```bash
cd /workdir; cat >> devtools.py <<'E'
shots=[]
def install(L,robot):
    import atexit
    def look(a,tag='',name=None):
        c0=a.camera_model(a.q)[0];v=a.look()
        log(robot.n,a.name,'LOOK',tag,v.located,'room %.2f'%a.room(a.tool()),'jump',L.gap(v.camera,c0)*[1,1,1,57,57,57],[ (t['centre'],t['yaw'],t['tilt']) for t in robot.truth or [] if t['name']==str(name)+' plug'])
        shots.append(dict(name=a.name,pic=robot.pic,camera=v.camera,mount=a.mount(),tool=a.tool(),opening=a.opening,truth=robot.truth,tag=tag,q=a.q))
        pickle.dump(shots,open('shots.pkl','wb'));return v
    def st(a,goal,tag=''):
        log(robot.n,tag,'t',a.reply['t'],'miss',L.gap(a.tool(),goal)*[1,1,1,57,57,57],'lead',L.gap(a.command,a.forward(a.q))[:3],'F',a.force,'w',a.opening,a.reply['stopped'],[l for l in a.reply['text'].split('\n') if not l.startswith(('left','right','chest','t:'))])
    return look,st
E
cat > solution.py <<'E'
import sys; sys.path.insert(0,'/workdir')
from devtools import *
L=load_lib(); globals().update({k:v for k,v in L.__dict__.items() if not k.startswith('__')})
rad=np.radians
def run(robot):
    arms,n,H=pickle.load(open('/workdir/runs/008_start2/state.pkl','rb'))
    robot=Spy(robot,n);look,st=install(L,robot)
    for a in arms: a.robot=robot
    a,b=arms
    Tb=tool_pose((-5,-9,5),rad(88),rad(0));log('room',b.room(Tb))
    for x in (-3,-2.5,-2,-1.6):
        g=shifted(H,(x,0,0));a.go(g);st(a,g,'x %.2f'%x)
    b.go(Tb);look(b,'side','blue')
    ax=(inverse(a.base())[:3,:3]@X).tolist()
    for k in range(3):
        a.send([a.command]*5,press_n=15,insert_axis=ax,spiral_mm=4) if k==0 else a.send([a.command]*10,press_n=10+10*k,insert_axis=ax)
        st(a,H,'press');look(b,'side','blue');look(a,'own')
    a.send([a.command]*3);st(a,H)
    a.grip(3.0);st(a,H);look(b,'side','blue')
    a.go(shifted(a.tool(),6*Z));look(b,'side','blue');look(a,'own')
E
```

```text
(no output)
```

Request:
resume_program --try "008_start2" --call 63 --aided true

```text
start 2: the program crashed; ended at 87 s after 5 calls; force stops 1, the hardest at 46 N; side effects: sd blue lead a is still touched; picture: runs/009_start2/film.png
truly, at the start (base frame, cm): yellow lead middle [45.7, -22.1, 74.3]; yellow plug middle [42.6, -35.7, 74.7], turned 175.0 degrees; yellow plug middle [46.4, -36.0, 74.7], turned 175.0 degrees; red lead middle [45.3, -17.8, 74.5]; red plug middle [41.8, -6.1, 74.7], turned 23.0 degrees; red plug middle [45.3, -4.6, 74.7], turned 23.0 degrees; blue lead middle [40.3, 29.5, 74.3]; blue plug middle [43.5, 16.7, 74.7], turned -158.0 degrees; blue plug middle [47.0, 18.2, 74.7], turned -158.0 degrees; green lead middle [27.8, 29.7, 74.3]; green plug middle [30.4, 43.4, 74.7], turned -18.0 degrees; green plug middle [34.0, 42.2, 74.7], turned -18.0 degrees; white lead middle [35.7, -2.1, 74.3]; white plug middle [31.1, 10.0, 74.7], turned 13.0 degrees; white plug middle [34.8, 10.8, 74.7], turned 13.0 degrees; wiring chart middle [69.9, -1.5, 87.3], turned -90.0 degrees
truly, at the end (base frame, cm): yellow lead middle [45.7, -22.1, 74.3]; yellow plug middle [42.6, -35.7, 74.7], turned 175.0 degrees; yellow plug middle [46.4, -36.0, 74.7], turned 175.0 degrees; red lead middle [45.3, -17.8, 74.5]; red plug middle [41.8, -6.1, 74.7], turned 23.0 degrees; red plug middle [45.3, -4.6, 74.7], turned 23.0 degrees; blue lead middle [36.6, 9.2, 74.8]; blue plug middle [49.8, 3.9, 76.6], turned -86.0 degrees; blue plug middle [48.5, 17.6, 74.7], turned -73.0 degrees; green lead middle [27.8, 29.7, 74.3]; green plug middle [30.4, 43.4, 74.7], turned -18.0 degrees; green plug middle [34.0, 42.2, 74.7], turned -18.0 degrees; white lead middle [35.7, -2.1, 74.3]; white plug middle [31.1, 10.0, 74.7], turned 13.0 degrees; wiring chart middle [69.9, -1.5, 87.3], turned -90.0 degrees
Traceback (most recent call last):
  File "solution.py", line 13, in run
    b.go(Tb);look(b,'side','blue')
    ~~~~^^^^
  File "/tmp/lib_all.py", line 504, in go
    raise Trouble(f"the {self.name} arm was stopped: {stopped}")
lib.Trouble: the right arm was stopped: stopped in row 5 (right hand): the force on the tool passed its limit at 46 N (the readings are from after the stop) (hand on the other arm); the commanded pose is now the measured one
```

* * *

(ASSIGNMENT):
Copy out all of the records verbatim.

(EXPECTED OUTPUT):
```bash
cd /workdir; cat >> devtools.py <<'E'
shots=[]
def install(L,robot):
    import atexit
    def look(a,tag='',name=None):
        c0=a.camera_model(a.q)[0];v=a.look()
        log(robot.n,a.name,'LOOK',tag,v.located,'room %.2f'%a.room(a.tool()),'jump',L.gap(v.camera,c0)*[1,1,1,57,57,57],[ (t['centre'],t['yaw'],t['tilt']) for t in robot.truth or [] if t['name']==str(name)+' plug'])
        shots.append(dict(name=a.name,pic=robot.pic,camera=v.camera,mount=a.mount(),tool=a.tool(),opening=a.opening,truth=robot.truth,tag=tag,q=a.q))
        pickle.dump(shots,open('shots.pkl','wb'));return v
    def st(a,goal,tag=''):
        log(robot.n,tag,'t',a.reply['t'],'miss',L.gap(a.tool(),goal)*[1,1,1,57,57,57],'lead',L.gap(a.command,a.forward(a.q))[:3],'F',a.force,'w',a.opening,a.reply['stopped'],[l for l in a.reply['text'].split('\n') if not l.startswith(('left','right','chest','t:'))])
    return look,st
E
cat > solution.py <<'E'
import sys; sys.path.insert(0,'/workdir')
from devtools import *
L=load_lib(); globals().update({k:v for k,v in L.__dict__.items() if not k.startswith('__')})
rad=np.radians
def run(robot):
    arms,n,H=pickle.load(open('/workdir/runs/008_start2/state.pkl','rb'))
    robot=Spy(robot,n);look,st=install(L,robot)
    for a in arms: a.robot=robot
    a,b=arms
    Tb=tool_pose((-5,-9,5),rad(88),rad(0));log('room',b.room(Tb))
    for x in (-3,-2.5,-2,-1.6):
        g=shifted(H,(x,0,0));a.go(g);st(a,g,'x %.2f'%x)
    b.go(Tb);look(b,'side','blue')
    ax=(inverse(a.base())[:3,:3]@X).tolist()
    for k in range(3):
        a.send([a.command]*5,press_n=15,insert_axis=ax,spiral_mm=4) if k==0 else a.send([a.command]*10,press_n=10+10*k,insert_axis=ax)
        st(a,H,'press');look(b,'side','blue');look(a,'own')
    a.send([a.command]*3);st(a,H)
    a.grip(3.0);st(a,H);look(b,'side','blue')
    a.go(shifted(a.tool(),6*Z));look(b,'side','blue');look(a,'own')
E
```

```text
(no output)
```

Request:
resume_program --try "008_start2" --call 63 --aided true

```text
start 2: the program crashed; ended at 87 s after 5 calls; force stops 1, the hardest at 46 N; side effects: sd blue lead a is still touched; picture: runs/009_start2/film.png
truly, at the start (base frame, cm): yellow lead middle [45.7, -22.1, 74.3]; yellow plug middle [42.6, -35.7, 74.7], turned 175.0 degrees; yellow plug middle [46.4, -36.0, 74.7], turned 175.0 degrees; red lead middle [45.3, -17.8, 74.5]; red plug middle [41.8, -6.1, 74.7], turned 23.0 degrees; red plug middle [45.3, -4.6, 74.7], turned 23.0 degrees; blue lead middle [40.3, 29.5, 74.3]; blue plug middle [43.5, 16.7, 74.7], turned -158.0 degrees; blue plug middle [47.0, 18.2, 74.7], turned -158.0 degrees; green lead middle [27.8, 29.7, 74.3]; green plug middle [30.4, 43.4, 74.7], turned -18.0 degrees; green plug middle [34.0, 42.2, 74.7], turned -18.0 degrees; white lead middle [35.7, -2.1, 74.3]; white plug middle [31.1, 10.0, 74.7], turned 13.0 degrees; white plug middle [34.8, 10.8, 74.7], turned 13.0 degrees; wiring chart middle [69.9, -1.5, 87.3], turned -90.0 degrees
truly, at the end (base frame, cm): yellow lead middle [45.7, -22.1, 74.3]; yellow plug middle [42.6, -35.7, 74.7], turned 175.0 degrees; yellow plug middle [46.4, -36.0, 74.7], turned 175.0 degrees; red lead middle [45.3, -17.8, 74.5]; red plug middle [41.8, -6.1, 74.7], turned 23.0 degrees; red plug middle [45.3, -4.6, 74.7], turned 23.0 degrees; blue lead middle [36.6, 9.2, 74.8]; blue plug middle [49.8, 3.9, 76.6], turned -86.0 degrees; blue plug middle [48.5, 17.6, 74.7], turned -73.0 degrees; green lead middle [27.8, 29.7, 74.3]; green plug middle [30.4, 43.4, 74.7], turned -18.0 degrees; green plug middle [34.0, 42.2, 74.7], turned -18.0 degrees; white lead middle [35.7, -2.1, 74.3]; white plug middle [31.1, 10.0, 74.7], turned 13.0 degrees; wiring chart middle [69.9, -1.5, 87.3], turned -90.0 degrees
Traceback (most recent call last):
  File "solution.py", line 13, in run
    b.go(Tb);look(b,'side','blue')
    ~~~~^^^^
  File "/tmp/lib_all.py", line 504, in go
    raise Trouble(f"the {self.name} arm was stopped: {stopped}")
lib.Trouble: the right arm was stopped: stopped in row 5 (right hand): the force on the tool passed its limit at 46 N (the readings are from after the stop) (hand on the other arm); the commanded pose is now the measured one
```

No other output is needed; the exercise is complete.